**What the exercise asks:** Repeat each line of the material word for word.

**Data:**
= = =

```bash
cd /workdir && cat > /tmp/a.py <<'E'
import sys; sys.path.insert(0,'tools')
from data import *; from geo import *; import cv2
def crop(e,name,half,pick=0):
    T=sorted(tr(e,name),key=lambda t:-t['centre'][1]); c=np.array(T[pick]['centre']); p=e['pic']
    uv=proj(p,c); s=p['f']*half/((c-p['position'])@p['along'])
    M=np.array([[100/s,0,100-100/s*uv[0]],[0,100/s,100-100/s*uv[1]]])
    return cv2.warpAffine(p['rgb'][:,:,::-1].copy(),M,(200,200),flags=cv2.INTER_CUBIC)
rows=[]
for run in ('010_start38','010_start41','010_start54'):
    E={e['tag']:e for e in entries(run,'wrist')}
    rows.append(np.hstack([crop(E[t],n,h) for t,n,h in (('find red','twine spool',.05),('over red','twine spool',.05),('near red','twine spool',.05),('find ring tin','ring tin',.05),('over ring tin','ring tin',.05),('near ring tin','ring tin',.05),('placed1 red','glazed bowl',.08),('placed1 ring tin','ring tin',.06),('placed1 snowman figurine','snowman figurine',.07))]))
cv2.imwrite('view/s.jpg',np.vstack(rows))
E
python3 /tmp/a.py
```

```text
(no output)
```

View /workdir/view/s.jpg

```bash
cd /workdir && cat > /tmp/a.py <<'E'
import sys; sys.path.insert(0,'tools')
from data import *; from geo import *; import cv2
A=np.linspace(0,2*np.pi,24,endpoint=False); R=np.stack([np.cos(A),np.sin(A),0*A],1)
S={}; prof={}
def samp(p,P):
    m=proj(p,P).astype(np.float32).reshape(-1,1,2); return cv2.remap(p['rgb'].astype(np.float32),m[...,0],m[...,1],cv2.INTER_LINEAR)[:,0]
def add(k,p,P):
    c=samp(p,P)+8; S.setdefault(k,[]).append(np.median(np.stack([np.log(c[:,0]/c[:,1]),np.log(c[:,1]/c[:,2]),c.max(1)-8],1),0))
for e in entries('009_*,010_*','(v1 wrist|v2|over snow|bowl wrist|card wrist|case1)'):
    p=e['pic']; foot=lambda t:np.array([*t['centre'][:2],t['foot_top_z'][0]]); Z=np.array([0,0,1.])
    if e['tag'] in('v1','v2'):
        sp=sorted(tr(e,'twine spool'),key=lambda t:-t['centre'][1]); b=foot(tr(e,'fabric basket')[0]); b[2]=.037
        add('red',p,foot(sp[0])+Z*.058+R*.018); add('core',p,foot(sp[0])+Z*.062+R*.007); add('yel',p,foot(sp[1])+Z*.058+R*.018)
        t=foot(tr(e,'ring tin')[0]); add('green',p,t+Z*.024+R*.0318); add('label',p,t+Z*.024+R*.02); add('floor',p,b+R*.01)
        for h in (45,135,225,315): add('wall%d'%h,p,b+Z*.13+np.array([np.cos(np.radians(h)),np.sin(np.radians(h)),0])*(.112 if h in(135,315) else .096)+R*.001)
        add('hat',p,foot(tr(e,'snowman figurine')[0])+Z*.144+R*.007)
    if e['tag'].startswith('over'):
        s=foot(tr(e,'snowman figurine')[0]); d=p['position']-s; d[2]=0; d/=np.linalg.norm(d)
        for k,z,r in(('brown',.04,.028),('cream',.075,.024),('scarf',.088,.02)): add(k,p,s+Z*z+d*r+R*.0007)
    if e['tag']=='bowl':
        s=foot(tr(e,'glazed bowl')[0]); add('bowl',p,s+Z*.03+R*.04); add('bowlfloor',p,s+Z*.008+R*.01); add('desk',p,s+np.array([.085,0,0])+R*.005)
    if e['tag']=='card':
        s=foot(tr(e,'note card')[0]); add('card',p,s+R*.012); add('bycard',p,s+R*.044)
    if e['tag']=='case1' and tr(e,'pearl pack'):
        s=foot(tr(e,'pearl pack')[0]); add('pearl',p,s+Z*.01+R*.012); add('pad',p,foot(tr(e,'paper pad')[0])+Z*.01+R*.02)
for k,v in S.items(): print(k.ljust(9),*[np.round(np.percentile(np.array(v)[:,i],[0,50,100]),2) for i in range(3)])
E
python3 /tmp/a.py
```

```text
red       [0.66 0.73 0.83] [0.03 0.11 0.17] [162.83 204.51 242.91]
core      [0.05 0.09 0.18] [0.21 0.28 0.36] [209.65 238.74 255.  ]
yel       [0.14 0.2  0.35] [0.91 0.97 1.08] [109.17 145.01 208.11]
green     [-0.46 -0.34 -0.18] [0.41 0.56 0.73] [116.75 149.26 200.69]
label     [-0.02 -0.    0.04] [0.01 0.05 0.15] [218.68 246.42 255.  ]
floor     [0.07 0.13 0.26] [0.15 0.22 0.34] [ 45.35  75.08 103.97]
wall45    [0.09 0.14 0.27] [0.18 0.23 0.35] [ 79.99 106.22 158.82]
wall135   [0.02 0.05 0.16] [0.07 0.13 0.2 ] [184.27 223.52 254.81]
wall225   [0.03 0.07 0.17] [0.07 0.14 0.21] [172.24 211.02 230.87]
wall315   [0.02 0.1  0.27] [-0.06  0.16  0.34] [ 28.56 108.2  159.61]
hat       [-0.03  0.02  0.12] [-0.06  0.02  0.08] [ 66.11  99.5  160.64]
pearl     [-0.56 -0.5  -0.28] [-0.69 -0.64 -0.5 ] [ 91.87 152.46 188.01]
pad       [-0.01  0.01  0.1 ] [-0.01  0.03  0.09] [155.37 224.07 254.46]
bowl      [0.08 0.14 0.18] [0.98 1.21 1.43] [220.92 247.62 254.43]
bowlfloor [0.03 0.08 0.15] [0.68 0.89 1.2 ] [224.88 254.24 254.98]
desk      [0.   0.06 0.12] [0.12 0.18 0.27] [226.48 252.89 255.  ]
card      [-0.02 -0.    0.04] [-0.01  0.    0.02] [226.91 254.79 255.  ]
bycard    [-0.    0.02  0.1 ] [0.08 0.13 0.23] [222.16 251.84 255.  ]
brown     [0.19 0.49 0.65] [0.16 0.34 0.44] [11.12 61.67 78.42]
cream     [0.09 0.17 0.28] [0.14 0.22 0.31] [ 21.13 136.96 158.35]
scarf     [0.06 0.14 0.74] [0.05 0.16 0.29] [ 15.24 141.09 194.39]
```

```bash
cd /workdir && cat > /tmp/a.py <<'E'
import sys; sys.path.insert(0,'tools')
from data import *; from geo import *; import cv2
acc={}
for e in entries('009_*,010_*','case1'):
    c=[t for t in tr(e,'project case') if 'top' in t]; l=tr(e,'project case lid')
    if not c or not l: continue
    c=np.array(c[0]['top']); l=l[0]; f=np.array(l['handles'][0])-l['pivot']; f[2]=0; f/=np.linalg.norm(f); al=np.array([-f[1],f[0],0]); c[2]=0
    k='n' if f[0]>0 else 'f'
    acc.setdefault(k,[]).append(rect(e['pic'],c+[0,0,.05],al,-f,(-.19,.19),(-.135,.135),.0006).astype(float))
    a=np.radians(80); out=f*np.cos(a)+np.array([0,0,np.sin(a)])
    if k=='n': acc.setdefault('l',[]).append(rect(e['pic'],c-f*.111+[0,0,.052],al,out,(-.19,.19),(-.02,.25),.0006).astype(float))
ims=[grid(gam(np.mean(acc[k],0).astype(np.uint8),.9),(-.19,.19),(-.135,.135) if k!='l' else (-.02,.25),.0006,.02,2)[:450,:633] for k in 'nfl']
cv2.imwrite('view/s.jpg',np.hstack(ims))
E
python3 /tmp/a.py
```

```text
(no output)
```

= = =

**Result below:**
```bash
cd /workdir && cat > /tmp/a.py <<'E'
import sys; sys.path.insert(0,'tools')
from data import *; from geo import *; import cv2
def crop(e,name,half,pick=0):
    T=sorted(tr(e,name),key=lambda t:-t['centre'][1]); c=np.array(T[pick]['centre']); p=e['pic']
    uv=proj(p,c); s=p['f']*half/((c-p['position'])@p['along'])
    M=np.array([[100/s,0,100-100/s*uv[0]],[0,100/s,100-100/s*uv[1]]])
    return cv2.warpAffine(p['rgb'][:,:,::-1].copy(),M,(200,200),flags=cv2.INTER_CUBIC)
rows=[]
for run in ('010_start38','010_start41','010_start54'):
    E={e['tag']:e for e in entries(run,'wrist')}
    rows.append(np.hstack([crop(E[t],n,h) for t,n,h in (('find red','twine spool',.05),('over red','twine spool',.05),('near red','twine spool',.05),('find ring tin','ring tin',.05),('over ring tin','ring tin',.05),('near ring tin','ring tin',.05),('placed1 red','glazed bowl',.08),('placed1 ring tin','ring tin',.06),('placed1 snowman figurine','snowman figurine',.07))]))
cv2.imwrite('view/s.jpg',np.vstack(rows))
E
python3 /tmp/a.py
```

```text
(no output)
```

View /workdir/view/s.jpg

```bash
cd /workdir && cat > /tmp/a.py <<'E'
import sys; sys.path.insert(0,'tools')
from data import *; from geo import *; import cv2
A=np.linspace(0,2*np.pi,24,endpoint=False); R=np.stack([np.cos(A),np.sin(A),0*A],1)
S={}; prof={}
def samp(p,P):
    m=proj(p,P).astype(np.float32).reshape(-1,1,2); return cv2.remap(p['rgb'].astype(np.float32),m[...,0],m[...,1],cv2.INTER_LINEAR)[:,0]
def add(k,p,P):
    c=samp(p,P)+8; S.setdefault(k,[]).append(np.median(np.stack([np.log(c[:,0]/c[:,1]),np.log(c[:,1]/c[:,2]),c.max(1)-8],1),0))
for e in entries('009_*,010_*','(v1 wrist|v2|over snow|bowl wrist|card wrist|case1)'):
    p=e['pic']; foot=lambda t:np.array([*t['centre'][:2],t['foot_top_z'][0]]); Z=np.array([0,0,1.])
    if e['tag'] in('v1','v2'):
        sp=sorted(tr(e,'twine spool'),key=lambda t:-t['centre'][1]); b=foot(tr(e,'fabric basket')[0]); b[2]=.037
        add('red',p,foot(sp[0])+Z*.058+R*.018); add('core',p,foot(sp[0])+Z*.062+R*.007); add('yel',p,foot(sp[1])+Z*.058+R*.018)
        t=foot(tr(e,'ring tin')[0]); add('green',p,t+Z*.024+R*.0318); add('label',p,t+Z*.024+R*.02); add('floor',p,b+R*.01)
        for h in (45,135,225,315): add('wall%d'%h,p,b+Z*.13+np.array([np.cos(np.radians(h)),np.sin(np.radians(h)),0])*(.112 if h in(135,315) else .096)+R*.001)
        add('hat',p,foot(tr(e,'snowman figurine')[0])+Z*.144+R*.007)
    if e['tag'].startswith('over'):
        s=foot(tr(e,'snowman figurine')[0]); d=p['position']-s; d[2]=0; d/=np.linalg.norm(d)
        for k,z,r in(('brown',.04,.028),('cream',.075,.024),('scarf',.088,.02)): add(k,p,s+Z*z+d*r+R*.0007)
    if e['tag']=='bowl':
        s=foot(tr(e,'glazed bowl')[0]); add('bowl',p,s+Z*.03+R*.04); add('bowlfloor',p,s+Z*.008+R*.01); add('desk',p,s+np.array([.085,0,0])+R*.005)
    if e['tag']=='card':
        s=foot(tr(e,'note card')[0]); add('card',p,s+R*.012); add('bycard',p,s+R*.044)
    if e['tag']=='case1' and tr(e,'pearl pack'):
        s=foot(tr(e,'pearl pack')[0]); add('pearl',p,s+Z*.01+R*.012); add('pad',p,foot(tr(e,'paper pad')[0])+Z*.01+R*.02)
for k,v in S.items(): print(k.ljust(9),*[np.round(np.percentile(np.array(v)[:,i],[0,50,100]),2) for i in range(3)])
E
python3 /tmp/a.py
```

```text
red       [0.66 0.73 0.83] [0.03 0.11 0.17] [162.83 204.51 242.91]
core      [0.05 0.09 0.18] [0.21 0.28 0.36] [209.65 238.74 255.  ]
yel       [0.14 0.2  0.35] [0.91 0.97 1.08] [109.17 145.01 208.11]
green     [-0.46 -0.34 -0.18] [0.41 0.56 0.73] [116.75 149.26 200.69]
label     [-0.02 -0.    0.04] [0.01 0.05 0.15] [218.68 246.42 255.  ]
floor     [0.07 0.13 0.26] [0.15 0.22 0.34] [ 45.35  75.08 103.97]
wall45    [0.09 0.14 0.27] [0.18 0.23 0.35] [ 79.99 106.22 158.82]
wall135   [0.02 0.05 0.16] [0.07 0.13 0.2 ] [184.27 223.52 254.81]
wall225   [0.03 0.07 0.17] [0.07 0.14 0.21] [172.24 211.02 230.87]
wall315   [0.02 0.1  0.27] [-0.06  0.16  0.34] [ 28.56 108.2  159.61]
hat       [-0.03  0.02  0.12] [-0.06  0.02  0.08] [ 66.11  99.5  160.64]
pearl     [-0.56 -0.5  -0.28] [-0.69 -0.64 -0.5 ] [ 91.87 152.46 188.01]
pad       [-0.01  0.01  0.1 ] [-0.01  0.03  0.09] [155.37 224.07 254.46]
bowl      [0.08 0.14 0.18] [0.98 1.21 1.43] [220.92 247.62 254.43]
bowlfloor [0.03 0.08 0.15] [0.68 0.89 1.2 ] [224.88 254.24 254.98]
desk      [0.   0.06 0.12] [0.12 0.18 0.27] [226.48 252.89 255.  ]
card      [-0.02 -0.    0.04] [-0.01  0.    0.02] [226.91 254.79 255.  ]
bycard    [-0.    0.02  0.1 ] [0.08 0.13 0.23] [222.16 251.84 255.  ]
brown     [0.19 0.49 0.65] [0.16 0.34 0.44] [11.12 61.67 78.42]
cream     [0.09 0.17 0.28] [0.14 0.22 0.31] [ 21.13 136.96 158.35]
scarf     [0.06 0.14 0.74] [0.05 0.16 0.29] [ 15.24 141.09 194.39]
```

```bash
cd /workdir && cat > /tmp/a.py <<'E'
import sys; sys.path.insert(0,'tools')
from data import *; from geo import *; import cv2
acc={}
for e in entries('009_*,010_*','case1'):
    c=[t for t in tr(e,'project case') if 'top' in t]; l=tr(e,'project case lid')
    if not c or not l: continue
    c=np.array(c[0]['top']); l=l[0]; f=np.array(l['handles'][0])-l['pivot']; f[2]=0; f/=np.linalg.norm(f); al=np.array([-f[1],f[0],0]); c[2]=0
    k='n' if f[0]>0 else 'f'
    acc.setdefault(k,[]).append(rect(e['pic'],c+[0,0,.05],al,-f,(-.19,.19),(-.135,.135),.0006).astype(float))
    a=np.radians(80); out=f*np.cos(a)+np.array([0,0,np.sin(a)])
    if k=='n': acc.setdefault('l',[]).append(rect(e['pic'],c-f*.111+[0,0,.052],al,out,(-.19,.19),(-.02,.25),.0006).astype(float))
ims=[grid(gam(np.mean(acc[k],0).astype(np.uint8),.9),(-.19,.19),(-.135,.135) if k!='l' else (-.02,.25),.0006,.02,2)[:450,:633] for k in 'nfl']
cv2.imwrite('view/s.jpg',np.hstack(ims))
E
python3 /tmp/a.py
```

```text
(no output)
```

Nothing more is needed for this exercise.